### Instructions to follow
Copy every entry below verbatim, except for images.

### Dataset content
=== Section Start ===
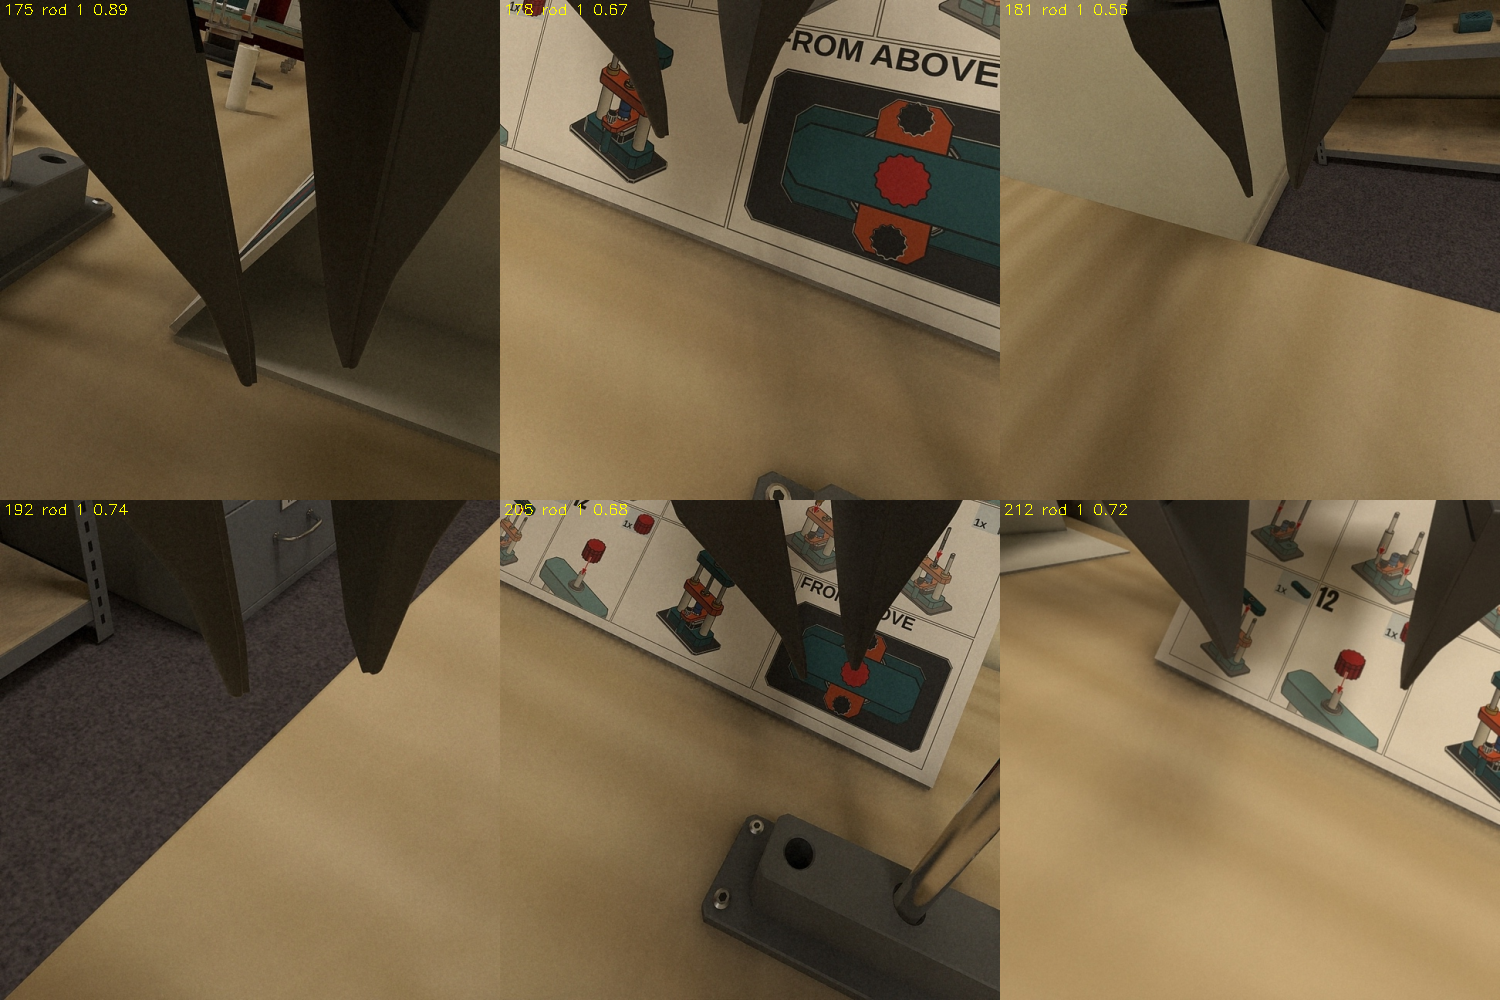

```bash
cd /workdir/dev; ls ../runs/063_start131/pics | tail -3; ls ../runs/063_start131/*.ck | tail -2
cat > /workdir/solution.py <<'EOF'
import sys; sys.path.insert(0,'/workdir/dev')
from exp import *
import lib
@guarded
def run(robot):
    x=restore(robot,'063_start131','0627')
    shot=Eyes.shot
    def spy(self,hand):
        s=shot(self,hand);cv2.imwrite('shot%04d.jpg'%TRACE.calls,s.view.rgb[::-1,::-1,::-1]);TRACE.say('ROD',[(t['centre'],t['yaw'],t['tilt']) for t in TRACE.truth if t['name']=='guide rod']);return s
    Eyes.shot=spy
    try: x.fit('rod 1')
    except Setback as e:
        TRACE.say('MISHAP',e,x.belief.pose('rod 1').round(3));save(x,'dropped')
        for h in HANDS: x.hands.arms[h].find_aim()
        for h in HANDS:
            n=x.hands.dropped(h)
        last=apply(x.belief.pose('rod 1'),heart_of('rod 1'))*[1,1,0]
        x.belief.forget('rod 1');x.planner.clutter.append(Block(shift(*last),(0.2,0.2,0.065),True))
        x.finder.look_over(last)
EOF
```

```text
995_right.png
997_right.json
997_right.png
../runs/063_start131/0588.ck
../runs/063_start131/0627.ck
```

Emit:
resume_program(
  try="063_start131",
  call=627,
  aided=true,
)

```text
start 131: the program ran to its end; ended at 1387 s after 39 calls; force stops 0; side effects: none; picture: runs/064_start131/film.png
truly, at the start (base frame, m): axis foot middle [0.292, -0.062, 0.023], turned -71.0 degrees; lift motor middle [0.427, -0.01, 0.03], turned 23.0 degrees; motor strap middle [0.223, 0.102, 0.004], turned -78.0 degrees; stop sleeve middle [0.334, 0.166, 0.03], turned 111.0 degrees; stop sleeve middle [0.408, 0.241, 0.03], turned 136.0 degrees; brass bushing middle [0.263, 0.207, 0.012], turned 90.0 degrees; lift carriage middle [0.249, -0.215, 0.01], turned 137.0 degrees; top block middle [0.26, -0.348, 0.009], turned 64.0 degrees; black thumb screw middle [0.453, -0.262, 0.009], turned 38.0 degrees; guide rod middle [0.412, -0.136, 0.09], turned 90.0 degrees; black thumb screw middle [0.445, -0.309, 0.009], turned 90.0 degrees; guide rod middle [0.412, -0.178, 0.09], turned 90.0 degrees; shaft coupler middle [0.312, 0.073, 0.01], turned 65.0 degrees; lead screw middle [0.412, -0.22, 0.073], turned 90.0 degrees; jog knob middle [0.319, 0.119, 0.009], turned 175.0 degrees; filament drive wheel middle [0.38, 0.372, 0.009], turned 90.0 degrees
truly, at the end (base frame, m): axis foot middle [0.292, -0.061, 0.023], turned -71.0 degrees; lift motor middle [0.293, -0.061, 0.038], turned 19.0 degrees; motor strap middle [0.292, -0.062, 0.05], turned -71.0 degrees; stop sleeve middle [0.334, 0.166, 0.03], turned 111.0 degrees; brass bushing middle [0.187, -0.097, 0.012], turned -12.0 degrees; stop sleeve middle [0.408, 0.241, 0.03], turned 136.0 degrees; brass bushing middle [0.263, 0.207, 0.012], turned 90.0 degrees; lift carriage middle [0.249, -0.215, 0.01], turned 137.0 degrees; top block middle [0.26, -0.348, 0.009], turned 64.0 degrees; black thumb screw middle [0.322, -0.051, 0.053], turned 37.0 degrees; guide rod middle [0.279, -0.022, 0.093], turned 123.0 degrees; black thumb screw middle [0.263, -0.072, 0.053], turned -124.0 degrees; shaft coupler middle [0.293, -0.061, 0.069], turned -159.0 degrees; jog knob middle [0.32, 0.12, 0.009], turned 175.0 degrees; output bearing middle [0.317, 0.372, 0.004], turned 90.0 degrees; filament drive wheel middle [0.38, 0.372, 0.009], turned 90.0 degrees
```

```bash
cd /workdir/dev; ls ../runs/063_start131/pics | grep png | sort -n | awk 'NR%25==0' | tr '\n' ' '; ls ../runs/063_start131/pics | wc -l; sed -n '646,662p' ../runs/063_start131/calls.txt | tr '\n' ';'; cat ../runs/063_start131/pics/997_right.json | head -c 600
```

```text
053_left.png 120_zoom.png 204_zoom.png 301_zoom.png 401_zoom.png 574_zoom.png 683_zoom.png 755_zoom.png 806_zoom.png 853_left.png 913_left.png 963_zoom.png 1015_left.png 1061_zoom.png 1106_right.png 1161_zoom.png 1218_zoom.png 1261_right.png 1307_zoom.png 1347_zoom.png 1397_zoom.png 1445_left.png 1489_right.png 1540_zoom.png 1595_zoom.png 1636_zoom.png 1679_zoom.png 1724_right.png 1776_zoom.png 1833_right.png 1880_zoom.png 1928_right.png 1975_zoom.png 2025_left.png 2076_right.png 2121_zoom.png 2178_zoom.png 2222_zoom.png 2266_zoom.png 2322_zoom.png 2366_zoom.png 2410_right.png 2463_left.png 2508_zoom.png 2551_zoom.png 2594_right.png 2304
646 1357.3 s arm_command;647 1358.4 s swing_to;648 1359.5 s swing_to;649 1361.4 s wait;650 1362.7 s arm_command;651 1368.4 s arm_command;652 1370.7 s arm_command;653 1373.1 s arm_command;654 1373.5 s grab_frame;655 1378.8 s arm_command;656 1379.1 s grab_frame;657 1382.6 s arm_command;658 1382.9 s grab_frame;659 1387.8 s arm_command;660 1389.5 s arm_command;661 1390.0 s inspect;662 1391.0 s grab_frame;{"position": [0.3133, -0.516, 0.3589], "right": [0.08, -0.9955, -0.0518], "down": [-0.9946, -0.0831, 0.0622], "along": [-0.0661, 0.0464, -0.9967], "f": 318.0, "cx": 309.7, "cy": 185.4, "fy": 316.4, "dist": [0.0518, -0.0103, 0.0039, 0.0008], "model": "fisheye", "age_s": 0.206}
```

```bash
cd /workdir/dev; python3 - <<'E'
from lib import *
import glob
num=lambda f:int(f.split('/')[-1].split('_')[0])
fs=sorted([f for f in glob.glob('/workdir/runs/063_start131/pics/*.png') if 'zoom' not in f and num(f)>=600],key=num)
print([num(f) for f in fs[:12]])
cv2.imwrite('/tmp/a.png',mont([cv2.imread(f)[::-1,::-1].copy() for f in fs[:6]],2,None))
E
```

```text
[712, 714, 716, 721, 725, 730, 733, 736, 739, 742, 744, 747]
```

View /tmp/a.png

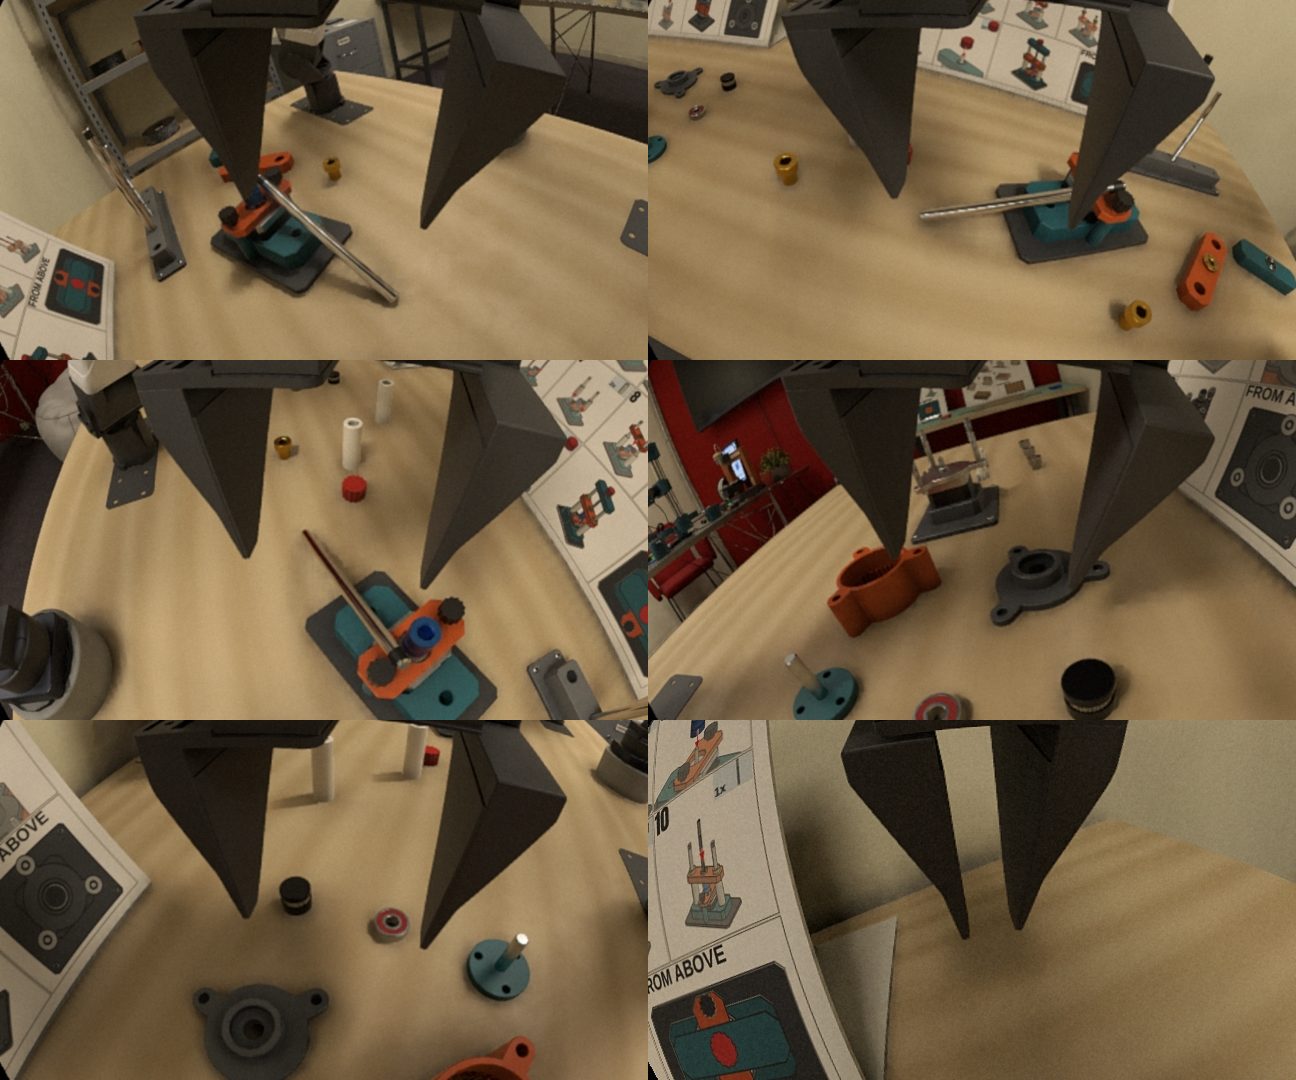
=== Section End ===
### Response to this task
```bash
cd /workdir/dev; ls ../runs/063_start131/pics | tail -3; ls ../runs/063_start131/*.ck | tail -2
cat > /workdir/solution.py <<'EOF'
import sys; sys.path.insert(0,'/workdir/dev')
from exp import *
import lib
@guarded
def run(robot):
    x=restore(robot,'063_start131','0627')
    shot=Eyes.shot
    def spy(self,hand):
        s=shot(self,hand);cv2.imwrite('shot%04d.jpg'%TRACE.calls,s.view.rgb[::-1,::-1,::-1]);TRACE.say('ROD',[(t['centre'],t['yaw'],t['tilt']) for t in TRACE.truth if t['name']=='guide rod']);return s
    Eyes.shot=spy
    try: x.fit('rod 1')
    except Setback as e:
        TRACE.say('MISHAP',e,x.belief.pose('rod 1').round(3));save(x,'dropped')
        for h in HANDS: x.hands.arms[h].find_aim()
        for h in HANDS:
            n=x.hands.dropped(h)
        last=apply(x.belief.pose('rod 1'),heart_of('rod 1'))*[1,1,0]
        x.belief.forget('rod 1');x.planner.clutter.append(Block(shift(*last),(0.2,0.2,0.065),True))
        x.finder.look_over(last)
EOF
```

```text
995_right.png
997_right.json
997_right.png
../runs/063_start131/0588.ck
../runs/063_start131/0627.ck
```

Emit:
resume_program(
  try="063_start131",
  call=627,
  aided=true,
)

```text
start 131: the program ran to its end; ended at 1387 s after 39 calls; force stops 0; side effects: none; picture: runs/064_start131/film.png
truly, at the start (base frame, m): axis foot middle [0.292, -0.062, 0.023], turned -71.0 degrees; lift motor middle [0.427, -0.01, 0.03], turned 23.0 degrees; motor strap middle [0.223, 0.102, 0.004], turned -78.0 degrees; stop sleeve middle [0.334, 0.166, 0.03], turned 111.0 degrees; stop sleeve middle [0.408, 0.241, 0.03], turned 136.0 degrees; brass bushing middle [0.263, 0.207, 0.012], turned 90.0 degrees; lift carriage middle [0.249, -0.215, 0.01], turned 137.0 degrees; top block middle [0.26, -0.348, 0.009], turned 64.0 degrees; black thumb screw middle [0.453, -0.262, 0.009], turned 38.0 degrees; guide rod middle [0.412, -0.136, 0.09], turned 90.0 degrees; black thumb screw middle [0.445, -0.309, 0.009], turned 90.0 degrees; guide rod middle [0.412, -0.178, 0.09], turned 90.0 degrees; shaft coupler middle [0.312, 0.073, 0.01], turned 65.0 degrees; lead screw middle [0.412, -0.22, 0.073], turned 90.0 degrees; jog knob middle [0.319, 0.119, 0.009], turned 175.0 degrees; filament drive wheel middle [0.38, 0.372, 0.009], turned 90.0 degrees
truly, at the end (base frame, m): axis foot middle [0.292, -0.061, 0.023], turned -71.0 degrees; lift motor middle [0.293, -0.061, 0.038], turned 19.0 degrees; motor strap middle [0.292, -0.062, 0.05], turned -71.0 degrees; stop sleeve middle [0.334, 0.166, 0.03], turned 111.0 degrees; brass bushing middle [0.187, -0.097, 0.012], turned -12.0 degrees; stop sleeve middle [0.408, 0.241, 0.03], turned 136.0 degrees; brass bushing middle [0.263, 0.207, 0.012], turned 90.0 degrees; lift carriage middle [0.249, -0.215, 0.01], turned 137.0 degrees; top block middle [0.26, -0.348, 0.009], turned 64.0 degrees; black thumb screw middle [0.322, -0.051, 0.053], turned 37.0 degrees; guide rod middle [0.279, -0.022, 0.093], turned 123.0 degrees; black thumb screw middle [0.263, -0.072, 0.053], turned -124.0 degrees; shaft coupler middle [0.293, -0.061, 0.069], turned -159.0 degrees; jog knob middle [0.32, 0.12, 0.009], turned 175.0 degrees; output bearing middle [0.317, 0.372, 0.004], turned 90.0 degrees; filament drive wheel middle [0.38, 0.372, 0.009], turned 90.0 degrees
```

```bash
cd /workdir/dev; ls ../runs/063_start131/pics | grep png | sort -n | awk 'NR%25==0' | tr '\n' ' '; ls ../runs/063_start131/pics | wc -l; sed -n '646,662p' ../runs/063_start131/calls.txt | tr '\n' ';'; cat ../runs/063_start131/pics/997_right.json | head -c 600
```

```text
053_left.png 120_zoom.png 204_zoom.png 301_zoom.png 401_zoom.png 574_zoom.png 683_zoom.png 755_zoom.png 806_zoom.png 853_left.png 913_left.png 963_zoom.png 1015_left.png 1061_zoom.png 1106_right.png 1161_zoom.png 1218_zoom.png 1261_right.png 1307_zoom.png 1347_zoom.png 1397_zoom.png 1445_left.png 1489_right.png 1540_zoom.png 1595_zoom.png 1636_zoom.png 1679_zoom.png 1724_right.png 1776_zoom.png 1833_right.png 1880_zoom.png 1928_right.png 1975_zoom.png 2025_left.png 2076_right.png 2121_zoom.png 2178_zoom.png 2222_zoom.png 2266_zoom.png 2322_zoom.png 2366_zoom.png 2410_right.png 2463_left.png 2508_zoom.png 2551_zoom.png 2594_right.png 2304
646 1357.3 s arm_command;647 1358.4 s swing_to;648 1359.5 s swing_to;649 1361.4 s wait;650 1362.7 s arm_command;651 1368.4 s arm_command;652 1370.7 s arm_command;653 1373.1 s arm_command;654 1373.5 s grab_frame;655 1378.8 s arm_command;656 1379.1 s grab_frame;657 1382.6 s arm_command;658 1382.9 s grab_frame;659 1387.8 s arm_command;660 1389.5 s arm_command;661 1390.0 s inspect;662 1391.0 s grab_frame;{"position": [0.3133, -0.516, 0.3589], "right": [0.08, -0.9955, -0.0518], "down": [-0.9946, -0.0831, 0.0622], "along": [-0.0661, 0.0464, -0.9967], "f": 318.0, "cx": 309.7, "cy": 185.4, "fy": 316.4, "dist": [0.0518, -0.0103, 0.0039, 0.0008], "model": "fisheye", "age_s": 0.206}
```

```bash
cd /workdir/dev; python3 - <<'E'
from lib import *
import glob
num=lambda f:int(f.split('/')[-1].split('_')[0])
fs=sorted([f for f in glob.glob('/workdir/runs/063_start131/pics/*.png') if 'zoom' not in f and num(f)>=600],key=num)
print([num(f) for f in fs[:12]])
cv2.imwrite('/tmp/a.png',mont([cv2.imread(f)[::-1,::-1].copy() for f in fs[:6]],2,None))
E
```

```text
[712, 714, 716, 721, 725, 730, 733, 736, 739, 742, 744, 747]
```

View /tmp/a.png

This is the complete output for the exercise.